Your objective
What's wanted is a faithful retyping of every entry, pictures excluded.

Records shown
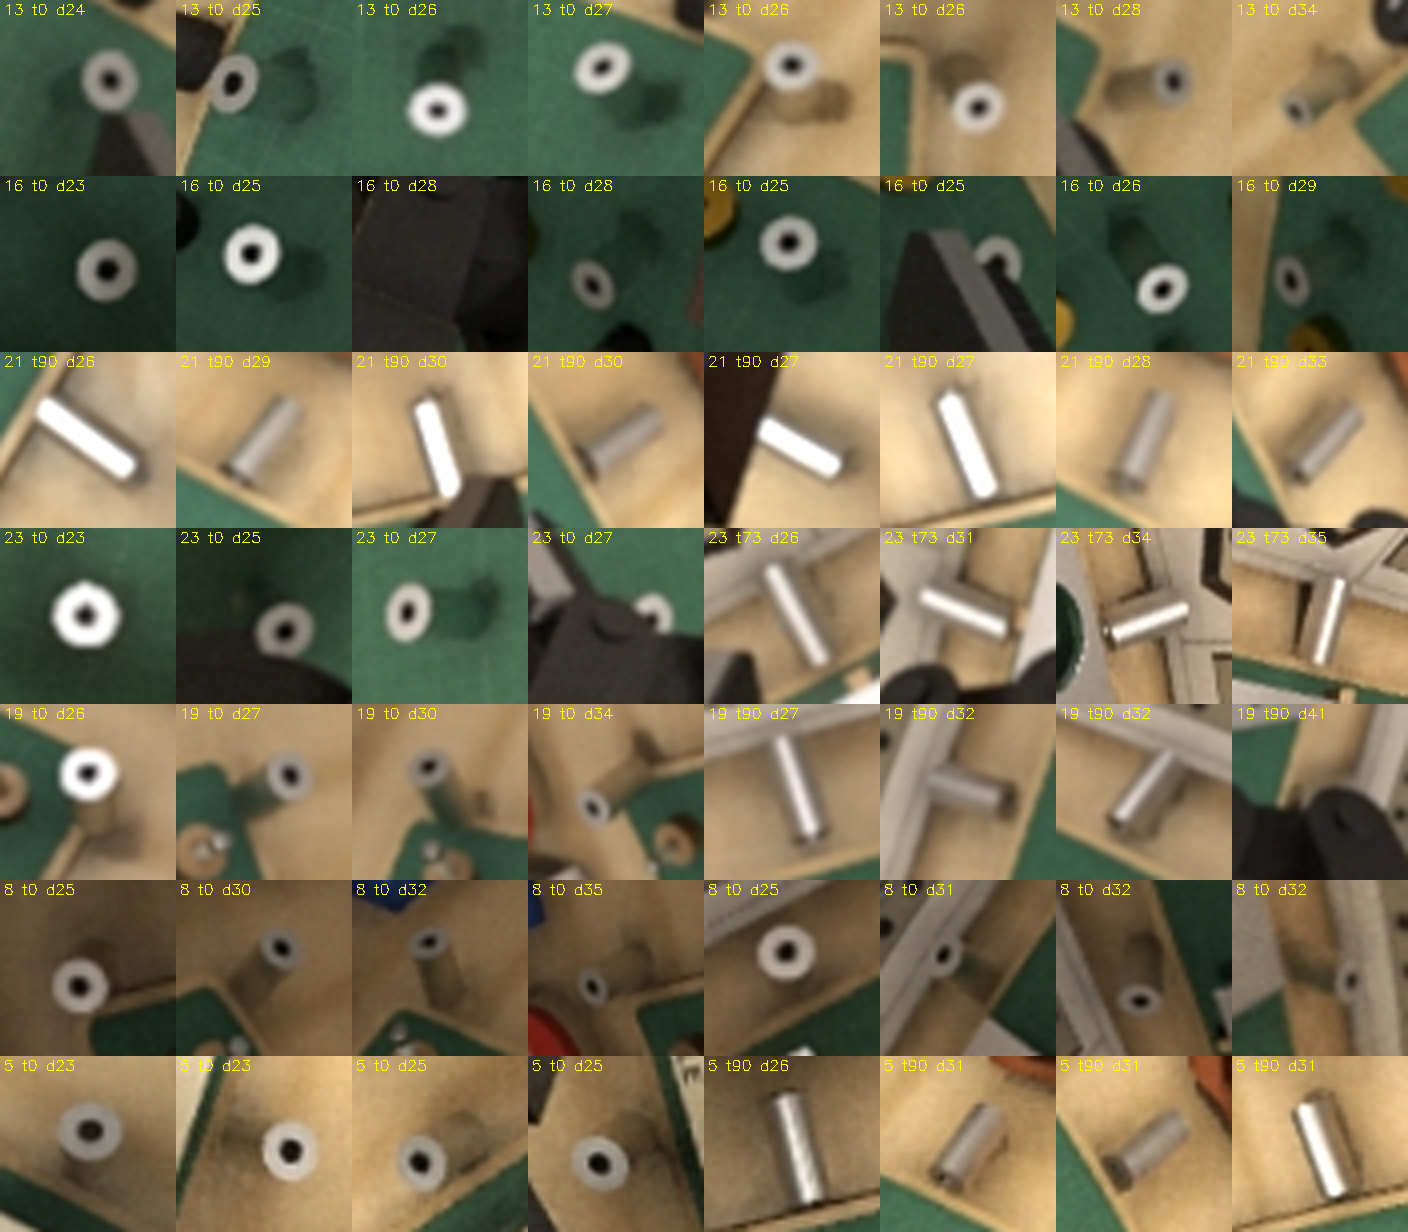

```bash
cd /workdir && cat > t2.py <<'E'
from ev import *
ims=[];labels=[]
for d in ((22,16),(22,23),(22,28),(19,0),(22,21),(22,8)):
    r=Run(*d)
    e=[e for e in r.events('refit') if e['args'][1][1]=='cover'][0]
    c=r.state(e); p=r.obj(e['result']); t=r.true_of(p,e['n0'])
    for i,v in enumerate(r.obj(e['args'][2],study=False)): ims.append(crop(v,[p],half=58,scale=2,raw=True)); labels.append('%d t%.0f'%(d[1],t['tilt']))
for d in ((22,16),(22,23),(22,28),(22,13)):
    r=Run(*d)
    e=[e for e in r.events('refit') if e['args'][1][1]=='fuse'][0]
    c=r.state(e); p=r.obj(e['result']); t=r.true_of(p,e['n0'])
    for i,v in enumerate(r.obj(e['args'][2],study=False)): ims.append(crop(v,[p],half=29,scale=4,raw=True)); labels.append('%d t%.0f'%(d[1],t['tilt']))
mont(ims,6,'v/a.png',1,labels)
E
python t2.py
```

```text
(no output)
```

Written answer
```bash
cd /workdir && cat > t2.py <<'E'
from ev import *
ims=[];labels=[]
for d in ((22,16),(22,23),(22,28),(19,0),(22,21),(22,8)):
    r=Run(*d)
    e=[e for e in r.events('refit') if e['args'][1][1]=='cover'][0]
    c=r.state(e); p=r.obj(e['result']); t=r.true_of(p,e['n0'])
    for i,v in enumerate(r.obj(e['args'][2],study=False)): ims.append(crop(v,[p],half=58,scale=2,raw=True)); labels.append('%d t%.0f'%(d[1],t['tilt']))
for d in ((22,16),(22,23),(22,28),(22,13)):
    r=Run(*d)
    e=[e for e in r.events('refit') if e['args'][1][1]=='fuse'][0]
    c=r.state(e); p=r.obj(e['result']); t=r.true_of(p,e['n0'])
    for i,v in enumerate(r.obj(e['args'][2],study=False)): ims.append(crop(v,[p],half=29,scale=4,raw=True)); labels.append('%d t%.0f'%(d[1],t['tilt']))
mont(ims,6,'v/a.png',1,labels)
E
python t2.py
```

```text
(no output)
```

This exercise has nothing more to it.